Внезапно Шавлего понял: он даже самому себе не смеет сознаться в тайных своих ощущениях. Ведь по-настоящему, в глубине души, он не жалеет о случившемся. Его только мучит, что оказалось запятнанным другое чувство, более высокое, всеобъемлющее.

Вчера он заглянул к Русудан и застал дома одну лишь Флору. Молодая женщина показалась ему осунувшейся, необычно бледной, красивое ее лицо было печально. Она вздрогнула, когда внезапно отворилась дверь, подняла испуганный взгляд на вошедшего, потом опустилась на тахту, поджала ноги. Молча смотрела девушка своими большими, кроткими, как у лани, глазами на Шавлего, остановившегося в дверях, словно пытаясь прочесть в его взгляде, какая ее ждет судьба. Шавлего увидел в этих глазах и простую радость, вызванную его появлением, и страх, и доверчивость, и боль от пробудившейся в душе любви, и отчаяние оттого, что вдруг обретенное оказалось утраченным, и покорность, и тысячу устремленных к нему вопросов. Вся бесхитростная душа молодой женщины светилась в ее глазах. И все тело ее, казалось, трепетало, — оно так жаждало ласкового прикосновения его больших рук.
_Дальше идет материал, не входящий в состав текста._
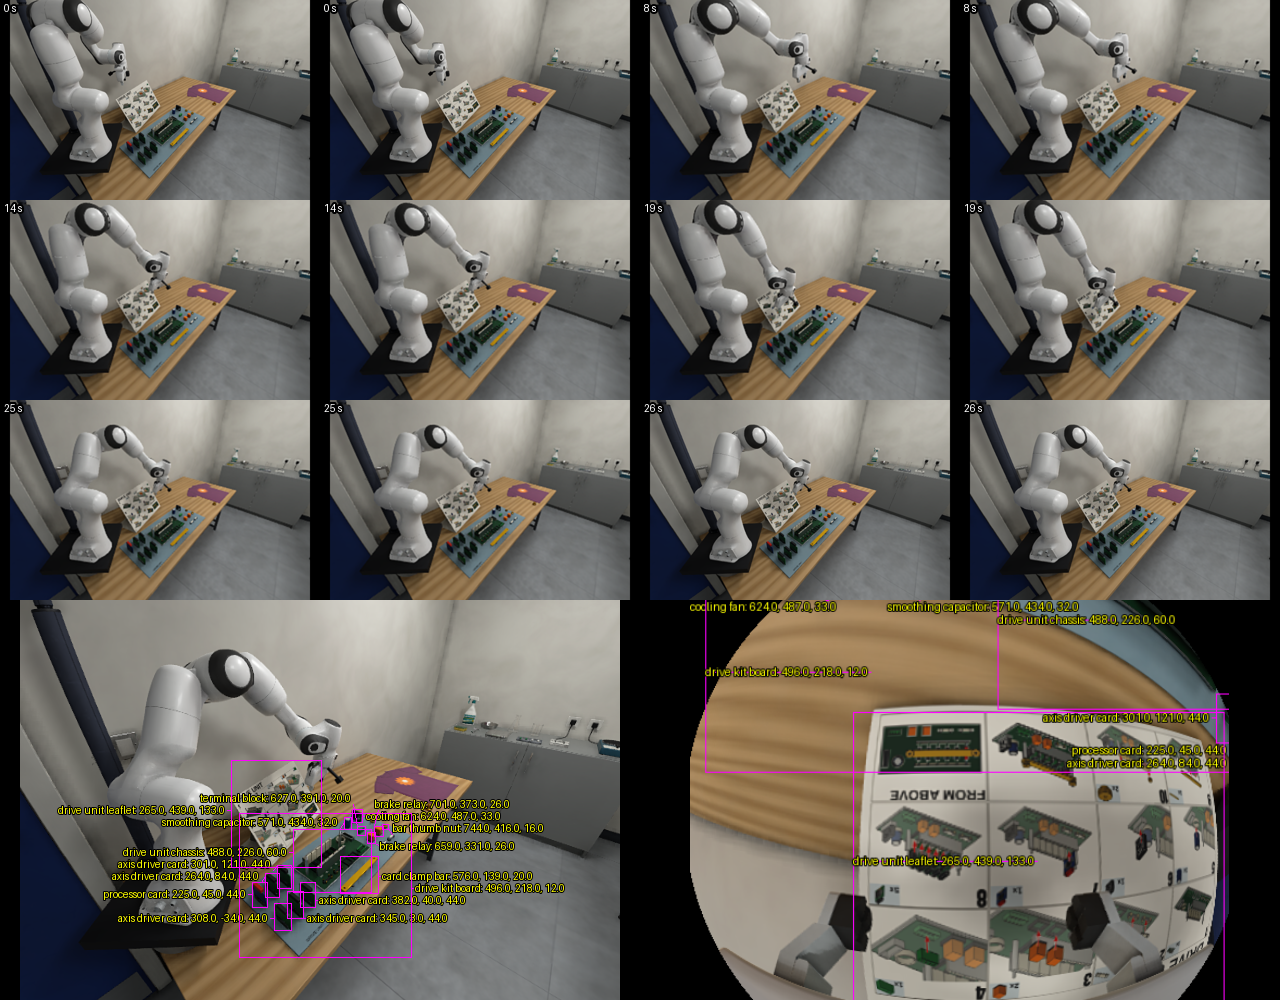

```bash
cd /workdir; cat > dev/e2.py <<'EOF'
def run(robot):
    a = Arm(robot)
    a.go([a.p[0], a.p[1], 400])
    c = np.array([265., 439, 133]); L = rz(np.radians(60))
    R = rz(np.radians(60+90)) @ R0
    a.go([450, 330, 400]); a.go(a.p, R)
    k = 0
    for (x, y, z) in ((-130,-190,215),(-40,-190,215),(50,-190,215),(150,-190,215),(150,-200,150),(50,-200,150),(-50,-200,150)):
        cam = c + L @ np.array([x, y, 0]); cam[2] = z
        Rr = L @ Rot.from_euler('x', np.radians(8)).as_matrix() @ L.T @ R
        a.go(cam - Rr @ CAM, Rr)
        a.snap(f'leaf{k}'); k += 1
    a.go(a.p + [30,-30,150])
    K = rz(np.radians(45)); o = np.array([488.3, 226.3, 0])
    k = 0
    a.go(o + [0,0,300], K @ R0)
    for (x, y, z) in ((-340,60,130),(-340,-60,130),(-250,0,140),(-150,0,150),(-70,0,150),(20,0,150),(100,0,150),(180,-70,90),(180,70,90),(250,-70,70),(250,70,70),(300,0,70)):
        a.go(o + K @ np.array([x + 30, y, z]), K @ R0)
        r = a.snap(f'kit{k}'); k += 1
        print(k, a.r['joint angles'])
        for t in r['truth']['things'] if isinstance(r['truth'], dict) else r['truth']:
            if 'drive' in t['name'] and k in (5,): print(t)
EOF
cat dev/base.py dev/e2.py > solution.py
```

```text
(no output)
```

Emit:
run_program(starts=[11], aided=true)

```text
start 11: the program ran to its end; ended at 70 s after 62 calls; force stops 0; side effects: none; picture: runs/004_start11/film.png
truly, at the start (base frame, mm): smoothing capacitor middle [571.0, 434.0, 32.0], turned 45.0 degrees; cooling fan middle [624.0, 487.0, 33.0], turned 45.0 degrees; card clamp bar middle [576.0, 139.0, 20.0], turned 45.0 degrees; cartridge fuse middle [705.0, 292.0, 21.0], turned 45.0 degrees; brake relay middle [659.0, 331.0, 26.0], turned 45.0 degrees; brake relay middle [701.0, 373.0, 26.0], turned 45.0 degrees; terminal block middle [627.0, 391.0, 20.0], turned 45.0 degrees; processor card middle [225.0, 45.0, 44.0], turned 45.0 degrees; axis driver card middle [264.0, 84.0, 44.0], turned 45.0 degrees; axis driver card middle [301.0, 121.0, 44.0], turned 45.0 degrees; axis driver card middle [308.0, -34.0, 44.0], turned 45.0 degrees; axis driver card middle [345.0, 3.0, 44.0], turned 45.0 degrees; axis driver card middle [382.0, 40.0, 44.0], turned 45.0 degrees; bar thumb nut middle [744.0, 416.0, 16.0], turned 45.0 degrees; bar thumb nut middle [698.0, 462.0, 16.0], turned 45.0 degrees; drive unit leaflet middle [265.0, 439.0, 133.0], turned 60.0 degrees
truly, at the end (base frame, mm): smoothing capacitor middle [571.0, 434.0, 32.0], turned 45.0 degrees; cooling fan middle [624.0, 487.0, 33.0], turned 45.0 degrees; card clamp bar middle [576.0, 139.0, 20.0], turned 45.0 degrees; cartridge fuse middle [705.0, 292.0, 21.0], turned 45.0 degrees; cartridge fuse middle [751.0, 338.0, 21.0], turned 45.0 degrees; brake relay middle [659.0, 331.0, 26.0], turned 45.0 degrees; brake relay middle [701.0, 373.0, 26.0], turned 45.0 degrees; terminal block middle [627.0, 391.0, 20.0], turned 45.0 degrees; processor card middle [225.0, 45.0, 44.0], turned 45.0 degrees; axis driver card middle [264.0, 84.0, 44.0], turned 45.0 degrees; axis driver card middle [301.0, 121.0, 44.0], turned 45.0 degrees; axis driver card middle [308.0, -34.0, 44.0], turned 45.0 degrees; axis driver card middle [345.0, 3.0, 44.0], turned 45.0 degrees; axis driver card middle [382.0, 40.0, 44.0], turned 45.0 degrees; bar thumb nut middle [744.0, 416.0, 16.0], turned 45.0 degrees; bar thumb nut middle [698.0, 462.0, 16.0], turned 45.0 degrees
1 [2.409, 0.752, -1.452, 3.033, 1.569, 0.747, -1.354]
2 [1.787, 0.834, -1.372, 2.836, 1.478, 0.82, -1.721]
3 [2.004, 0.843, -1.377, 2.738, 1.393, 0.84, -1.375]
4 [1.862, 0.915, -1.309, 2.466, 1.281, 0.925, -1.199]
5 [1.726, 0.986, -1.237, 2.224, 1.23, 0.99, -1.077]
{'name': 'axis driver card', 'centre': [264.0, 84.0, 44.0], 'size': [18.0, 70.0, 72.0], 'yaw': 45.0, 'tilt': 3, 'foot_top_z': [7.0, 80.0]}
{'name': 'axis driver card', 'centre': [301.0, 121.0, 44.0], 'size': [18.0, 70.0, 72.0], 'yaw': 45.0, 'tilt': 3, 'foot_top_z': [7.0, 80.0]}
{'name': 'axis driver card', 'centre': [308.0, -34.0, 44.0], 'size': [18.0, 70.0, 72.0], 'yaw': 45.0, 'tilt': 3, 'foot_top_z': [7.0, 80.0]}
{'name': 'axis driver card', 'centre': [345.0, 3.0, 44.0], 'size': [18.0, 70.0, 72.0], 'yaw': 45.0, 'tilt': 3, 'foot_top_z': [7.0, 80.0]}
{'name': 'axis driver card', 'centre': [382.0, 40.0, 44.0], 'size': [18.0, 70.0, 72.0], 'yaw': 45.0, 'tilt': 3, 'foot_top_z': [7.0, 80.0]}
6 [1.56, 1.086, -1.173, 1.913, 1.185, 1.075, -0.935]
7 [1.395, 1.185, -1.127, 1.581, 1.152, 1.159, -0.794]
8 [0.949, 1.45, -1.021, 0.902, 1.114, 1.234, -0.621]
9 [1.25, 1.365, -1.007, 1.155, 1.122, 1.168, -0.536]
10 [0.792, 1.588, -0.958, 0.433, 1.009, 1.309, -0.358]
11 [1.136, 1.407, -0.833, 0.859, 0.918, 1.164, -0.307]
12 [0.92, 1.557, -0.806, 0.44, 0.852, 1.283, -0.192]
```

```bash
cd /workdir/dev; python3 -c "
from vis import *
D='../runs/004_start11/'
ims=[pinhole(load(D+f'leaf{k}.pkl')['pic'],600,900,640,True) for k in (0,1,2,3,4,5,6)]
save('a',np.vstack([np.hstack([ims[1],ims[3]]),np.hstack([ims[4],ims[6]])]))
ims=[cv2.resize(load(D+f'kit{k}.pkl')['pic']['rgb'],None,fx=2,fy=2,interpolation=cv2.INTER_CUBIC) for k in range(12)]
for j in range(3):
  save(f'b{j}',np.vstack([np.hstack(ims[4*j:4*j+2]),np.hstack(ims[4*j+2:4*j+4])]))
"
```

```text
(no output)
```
Шавлего не сказал ни слова, не задал ни одного вопроса — медленно повернулся в дверях и закрыл их за собой.

Спускаясь по лёстнице с балкона, он вдруг ощутил всем телом, как оставшаяся там, наверху, безмолвно зовет его к себе.

Она была явно несчастна, глубоко несчастна, и невольный грех, совершенный полуиграючи, непреднамеренно, оставался для него приятным воспоминанием. Ничего нечистого во всем этом, по его ощущению, не было — случившееся стояло по ту сторону понятий скверны и разврата и было возведено в степень законности повелением любви.

Заглянув глубоко в свою душу, Шавлего не нашел в ней ничего похожего на ненависть к этой молодой женщине. И создавшееся сейчас положение не казалось ему связанным причинно-следственной связью с тем, что произошло… Неужели есть что-то в мире, что порой, по совершенно не зависящим от нас причинам, круто изменяет взятый нами жизненный курс? Что сковывает в такие минуты нашу волю? Он всегда верил, что каждый человек носит свою судьбу в себе самом. А теперь… теперь…

— Этот город называется Аджи-Кабул… Говорят, царица Тамар обложила данью ширванского шаха, но тот отказался платить и даже посмел пустить в ход угрозы. Тамар разгневалась, призвала войска, в жестокой битве разгромила шахскую столицу, обратила самого шаха в бегство и настигла его здесь, на этом самом месте. Тогда шах упал на колени и вскричал: «Аджи кабул!» — шаха звали Аджи, а «кабул» значит «согласен».